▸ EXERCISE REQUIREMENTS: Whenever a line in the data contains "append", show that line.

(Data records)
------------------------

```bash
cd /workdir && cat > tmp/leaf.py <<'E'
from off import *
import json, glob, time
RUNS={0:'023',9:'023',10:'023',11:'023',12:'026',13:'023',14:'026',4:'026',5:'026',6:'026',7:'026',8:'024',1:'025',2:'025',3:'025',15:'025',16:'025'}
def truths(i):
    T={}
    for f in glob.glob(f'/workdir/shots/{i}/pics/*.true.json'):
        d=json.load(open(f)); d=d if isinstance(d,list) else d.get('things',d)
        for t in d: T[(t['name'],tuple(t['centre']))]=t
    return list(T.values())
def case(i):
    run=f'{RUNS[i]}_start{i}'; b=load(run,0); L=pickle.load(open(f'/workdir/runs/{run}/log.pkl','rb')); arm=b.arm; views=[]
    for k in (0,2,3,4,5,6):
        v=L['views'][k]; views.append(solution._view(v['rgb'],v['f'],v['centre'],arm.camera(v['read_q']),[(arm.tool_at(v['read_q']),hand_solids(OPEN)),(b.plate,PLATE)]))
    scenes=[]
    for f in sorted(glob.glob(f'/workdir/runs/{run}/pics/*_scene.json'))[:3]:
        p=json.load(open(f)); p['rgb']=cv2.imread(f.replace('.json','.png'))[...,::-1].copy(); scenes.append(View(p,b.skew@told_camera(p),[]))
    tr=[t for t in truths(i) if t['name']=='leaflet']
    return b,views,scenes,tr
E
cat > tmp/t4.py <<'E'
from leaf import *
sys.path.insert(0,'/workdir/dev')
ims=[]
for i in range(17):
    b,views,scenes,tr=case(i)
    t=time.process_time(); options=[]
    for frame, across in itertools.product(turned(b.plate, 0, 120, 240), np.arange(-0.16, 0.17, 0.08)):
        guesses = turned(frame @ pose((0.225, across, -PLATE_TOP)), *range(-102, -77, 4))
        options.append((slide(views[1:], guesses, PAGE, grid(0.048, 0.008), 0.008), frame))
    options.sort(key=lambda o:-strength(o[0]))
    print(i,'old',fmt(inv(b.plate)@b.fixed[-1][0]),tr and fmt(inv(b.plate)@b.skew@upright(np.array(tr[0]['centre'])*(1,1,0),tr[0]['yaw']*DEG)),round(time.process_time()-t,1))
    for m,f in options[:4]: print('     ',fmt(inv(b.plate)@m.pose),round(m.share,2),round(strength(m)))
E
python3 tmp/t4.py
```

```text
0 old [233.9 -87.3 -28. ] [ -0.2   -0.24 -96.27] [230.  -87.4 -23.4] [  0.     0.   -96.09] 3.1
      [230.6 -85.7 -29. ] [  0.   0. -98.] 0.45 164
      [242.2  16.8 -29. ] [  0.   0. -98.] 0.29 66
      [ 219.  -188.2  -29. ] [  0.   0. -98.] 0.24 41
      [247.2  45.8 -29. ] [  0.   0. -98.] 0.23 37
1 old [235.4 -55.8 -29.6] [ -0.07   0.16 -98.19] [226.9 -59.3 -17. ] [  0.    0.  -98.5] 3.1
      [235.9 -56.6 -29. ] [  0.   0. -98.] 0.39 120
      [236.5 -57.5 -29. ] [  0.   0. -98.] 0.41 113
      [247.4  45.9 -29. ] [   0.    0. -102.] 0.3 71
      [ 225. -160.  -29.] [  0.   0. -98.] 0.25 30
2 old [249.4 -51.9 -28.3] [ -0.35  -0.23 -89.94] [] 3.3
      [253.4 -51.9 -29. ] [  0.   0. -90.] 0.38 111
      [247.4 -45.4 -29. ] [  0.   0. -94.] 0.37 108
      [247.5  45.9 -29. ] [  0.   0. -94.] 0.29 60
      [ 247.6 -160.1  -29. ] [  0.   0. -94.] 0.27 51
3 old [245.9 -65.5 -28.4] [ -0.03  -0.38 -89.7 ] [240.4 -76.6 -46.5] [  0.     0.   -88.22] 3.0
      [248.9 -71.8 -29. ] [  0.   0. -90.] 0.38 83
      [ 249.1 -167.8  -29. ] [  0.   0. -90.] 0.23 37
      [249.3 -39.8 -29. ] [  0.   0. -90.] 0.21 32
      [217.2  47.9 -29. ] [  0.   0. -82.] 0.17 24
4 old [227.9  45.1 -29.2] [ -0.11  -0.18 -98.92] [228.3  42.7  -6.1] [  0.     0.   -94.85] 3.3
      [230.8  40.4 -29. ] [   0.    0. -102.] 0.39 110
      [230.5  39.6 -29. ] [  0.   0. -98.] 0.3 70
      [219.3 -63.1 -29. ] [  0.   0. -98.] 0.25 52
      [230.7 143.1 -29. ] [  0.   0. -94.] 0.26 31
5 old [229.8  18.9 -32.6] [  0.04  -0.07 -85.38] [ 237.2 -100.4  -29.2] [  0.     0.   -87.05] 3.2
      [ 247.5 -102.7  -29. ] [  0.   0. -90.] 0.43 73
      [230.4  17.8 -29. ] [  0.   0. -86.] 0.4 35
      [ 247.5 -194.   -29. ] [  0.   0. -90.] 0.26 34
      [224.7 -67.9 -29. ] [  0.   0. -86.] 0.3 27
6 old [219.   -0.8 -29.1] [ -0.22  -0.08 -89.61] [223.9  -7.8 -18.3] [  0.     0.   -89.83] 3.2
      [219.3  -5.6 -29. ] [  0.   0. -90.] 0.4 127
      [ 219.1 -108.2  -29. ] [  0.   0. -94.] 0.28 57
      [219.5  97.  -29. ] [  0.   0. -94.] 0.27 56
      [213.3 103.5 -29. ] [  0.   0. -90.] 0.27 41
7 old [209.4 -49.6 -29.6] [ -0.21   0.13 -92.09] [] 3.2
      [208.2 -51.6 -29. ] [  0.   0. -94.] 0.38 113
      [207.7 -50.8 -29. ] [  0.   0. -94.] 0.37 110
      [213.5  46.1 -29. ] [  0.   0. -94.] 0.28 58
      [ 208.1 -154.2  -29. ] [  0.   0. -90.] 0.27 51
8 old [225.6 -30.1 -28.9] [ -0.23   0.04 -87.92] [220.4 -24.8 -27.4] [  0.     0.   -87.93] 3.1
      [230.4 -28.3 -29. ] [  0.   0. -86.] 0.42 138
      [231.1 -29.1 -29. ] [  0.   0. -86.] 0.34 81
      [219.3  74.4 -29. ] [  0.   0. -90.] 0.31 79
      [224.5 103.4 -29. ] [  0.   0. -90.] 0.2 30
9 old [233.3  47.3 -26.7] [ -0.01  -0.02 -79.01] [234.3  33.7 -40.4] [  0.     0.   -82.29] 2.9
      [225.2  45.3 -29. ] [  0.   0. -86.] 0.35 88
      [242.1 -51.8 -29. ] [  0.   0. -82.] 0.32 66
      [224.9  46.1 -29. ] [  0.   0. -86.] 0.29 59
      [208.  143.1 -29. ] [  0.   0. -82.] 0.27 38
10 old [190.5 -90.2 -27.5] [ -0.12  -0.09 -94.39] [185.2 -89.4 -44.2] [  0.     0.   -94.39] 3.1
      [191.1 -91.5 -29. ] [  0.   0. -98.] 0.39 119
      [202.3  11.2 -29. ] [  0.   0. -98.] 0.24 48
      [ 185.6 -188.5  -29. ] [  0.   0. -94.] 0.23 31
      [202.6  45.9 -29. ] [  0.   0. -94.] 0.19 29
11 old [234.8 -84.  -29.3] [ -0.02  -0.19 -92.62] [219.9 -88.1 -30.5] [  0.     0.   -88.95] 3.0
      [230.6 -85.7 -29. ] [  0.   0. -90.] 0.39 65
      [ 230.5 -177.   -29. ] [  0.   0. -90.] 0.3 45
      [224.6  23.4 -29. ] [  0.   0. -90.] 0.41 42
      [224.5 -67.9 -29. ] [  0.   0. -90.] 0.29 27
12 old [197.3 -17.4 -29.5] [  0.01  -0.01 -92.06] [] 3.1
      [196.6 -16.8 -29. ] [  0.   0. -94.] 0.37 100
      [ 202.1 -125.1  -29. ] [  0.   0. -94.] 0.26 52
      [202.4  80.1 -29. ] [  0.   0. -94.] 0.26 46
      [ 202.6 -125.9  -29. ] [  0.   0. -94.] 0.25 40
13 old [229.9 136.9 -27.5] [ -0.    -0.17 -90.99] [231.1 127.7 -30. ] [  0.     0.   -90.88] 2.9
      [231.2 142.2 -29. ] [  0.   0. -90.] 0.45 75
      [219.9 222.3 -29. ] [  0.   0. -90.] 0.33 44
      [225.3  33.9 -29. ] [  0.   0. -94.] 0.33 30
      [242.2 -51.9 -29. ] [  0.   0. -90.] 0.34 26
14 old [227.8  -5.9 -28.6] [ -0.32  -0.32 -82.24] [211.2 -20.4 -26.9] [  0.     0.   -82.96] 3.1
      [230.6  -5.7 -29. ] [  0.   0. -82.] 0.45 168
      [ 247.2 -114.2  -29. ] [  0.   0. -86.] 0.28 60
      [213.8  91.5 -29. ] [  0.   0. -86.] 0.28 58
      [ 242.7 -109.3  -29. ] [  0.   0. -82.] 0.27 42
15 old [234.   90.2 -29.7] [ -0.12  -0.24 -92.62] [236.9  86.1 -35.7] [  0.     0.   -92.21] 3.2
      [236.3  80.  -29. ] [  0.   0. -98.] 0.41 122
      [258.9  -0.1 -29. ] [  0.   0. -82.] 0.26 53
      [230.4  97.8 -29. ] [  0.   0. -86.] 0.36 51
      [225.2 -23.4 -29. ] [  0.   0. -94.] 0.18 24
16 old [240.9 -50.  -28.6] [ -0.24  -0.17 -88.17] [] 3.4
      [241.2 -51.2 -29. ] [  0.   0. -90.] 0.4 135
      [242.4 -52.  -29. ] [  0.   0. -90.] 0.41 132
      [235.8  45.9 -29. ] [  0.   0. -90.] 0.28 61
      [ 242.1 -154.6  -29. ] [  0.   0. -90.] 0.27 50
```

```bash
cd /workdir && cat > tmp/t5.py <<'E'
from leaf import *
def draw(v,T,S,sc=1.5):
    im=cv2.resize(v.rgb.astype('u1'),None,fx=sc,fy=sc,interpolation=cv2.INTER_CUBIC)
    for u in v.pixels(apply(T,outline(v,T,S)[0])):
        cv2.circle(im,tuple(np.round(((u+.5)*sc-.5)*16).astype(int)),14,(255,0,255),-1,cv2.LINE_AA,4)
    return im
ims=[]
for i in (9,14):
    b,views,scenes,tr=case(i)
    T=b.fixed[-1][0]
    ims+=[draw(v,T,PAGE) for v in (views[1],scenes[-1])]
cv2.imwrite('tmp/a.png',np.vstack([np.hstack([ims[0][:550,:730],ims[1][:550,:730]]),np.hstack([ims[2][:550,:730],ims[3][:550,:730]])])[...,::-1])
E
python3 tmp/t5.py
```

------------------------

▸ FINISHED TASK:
        v=L['views'][k]; views.append(solution._view(v['rgb'],v['f'],v['centre'],arm.camera(v['read_q']),[(arm.tool_at(v['read_q']),hand_solids(OPEN)),(b.plate,PLATE)]))
        p=json.load(open(f)); p['rgb']=cv2.imread(f.replace('.json','.png'))[...,::-1].copy(); scenes.append(View(p,b.skew@told_camera(p),[]))
        options.append((slide(views[1:], guesses, PAGE, grid(0.048, 0.008), 0.008), frame))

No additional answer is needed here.